1) I suggest to add info on immunotherapy for glioblastoma (e.g. discussion part) as clinical trials test innovative immunotherapy approaches against brain tumors (e.g. NK cells, Adaptive T cell therapy, check point inhibitors, and their combinations). Also references should reflect latest immunotherapy approaches.

A review on immunotherapy trials has been cited in the introduction (line 59).

2) Indeed, PI3K/Akt, Sonic Hedgehog (SHH) and PKA 17 pathways play major regulatory roles in the progression of GBM. Also mentioning of  other e.g. mTOR, pRB, PDGF/PDGFR  pathways can be more informative and broaden to content, making the message more comprehensive  for potential readers.

mTOR has been added to the cascade PI3K/Akt/mTOR (line 63). Sorry for the pathways which have not been cited in the introduction but we have tried to focus on mechanisms which gave rise to the development of therapeutic strategies and clinical trials against GBM.

3) Ex vivo assay on rat brain samples (slides) has been carried out. Here I would like to know more bout the number of slides, and number of mice tested in described settings. Additionally, in vivo study would be very welcome to supplement ad strength the research and observed findings.

The numbers of slices and mice tested have been added in the figure 1 legend, line 143.

Reviewer 3 Report

Dear authors,

This elegant study by Bensalma et al describes the molecular mechanisms implicated on VIP/PACAP system effects on glioblastoma migration and invasiveness. This is in line with previous studies from this team. The methodologies used are adequate and the results are very robust and well presented. Two minor comments are as follows:

Concerning the results with VIP or PACAP treatments on U87 on the wound healing model (Figure 2B), it is previously reported that these cells express mainly the PAC1 receptor, which is selective for PACAP. Nevertheless, borth peptides seem to exhibit the same effect at the same concentrations. What is the explanation for this unexpected result?

What VIP/PACAP receptor is targeted by VIP10-28, and why was this molecule chosen?

Author Response

Dear authors,

This elegant study by Bensalma et al describes the molecular mechanisms implicated on VIP/PACAP system effects on glioblastoma migration and invasiveness. This is in line with previous studies from this team. The methodologies used are adequate and the results are very robust and well presented. Two minor comments are as follows:

Thanks a lot for these encouraging comments on our work. We appreciate.

Concerning the results with VIP or PACAP treatments on U87 on the wound healing model (Figure 2B), it is previously reported that these cells express mainly the PAC1 receptor, which is selective for PACAP. Nevertheless, borth peptides seem to exhibit the same effect at the same concentrations.
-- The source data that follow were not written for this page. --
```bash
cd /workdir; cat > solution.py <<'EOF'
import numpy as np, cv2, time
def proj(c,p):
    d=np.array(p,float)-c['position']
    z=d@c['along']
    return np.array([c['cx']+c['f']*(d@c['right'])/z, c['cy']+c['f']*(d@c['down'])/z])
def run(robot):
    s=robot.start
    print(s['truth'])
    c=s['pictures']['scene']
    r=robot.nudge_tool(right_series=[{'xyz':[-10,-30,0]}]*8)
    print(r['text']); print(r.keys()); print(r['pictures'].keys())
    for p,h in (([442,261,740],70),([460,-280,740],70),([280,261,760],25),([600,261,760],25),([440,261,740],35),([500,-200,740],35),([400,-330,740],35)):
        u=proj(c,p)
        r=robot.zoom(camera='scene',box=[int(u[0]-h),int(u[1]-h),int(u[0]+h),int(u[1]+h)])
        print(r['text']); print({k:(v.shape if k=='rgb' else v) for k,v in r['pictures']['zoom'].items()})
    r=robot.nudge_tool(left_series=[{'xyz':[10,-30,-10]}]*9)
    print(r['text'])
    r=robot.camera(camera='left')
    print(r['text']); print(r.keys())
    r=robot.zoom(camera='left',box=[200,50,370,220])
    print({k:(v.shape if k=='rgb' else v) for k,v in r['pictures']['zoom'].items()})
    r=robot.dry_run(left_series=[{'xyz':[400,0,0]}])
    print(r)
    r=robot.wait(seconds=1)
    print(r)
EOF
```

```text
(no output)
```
What is the explanation for this unexpected result?

This is a very good question and comments and references have been added in the duscussion in this respect. See from line 261.

What VIP/PACAP receptor is targeted by VIP10-28, and why was this molecule chosen?

This is a very good question and comments and references have been added in the duscussion in this respect. See from line 263.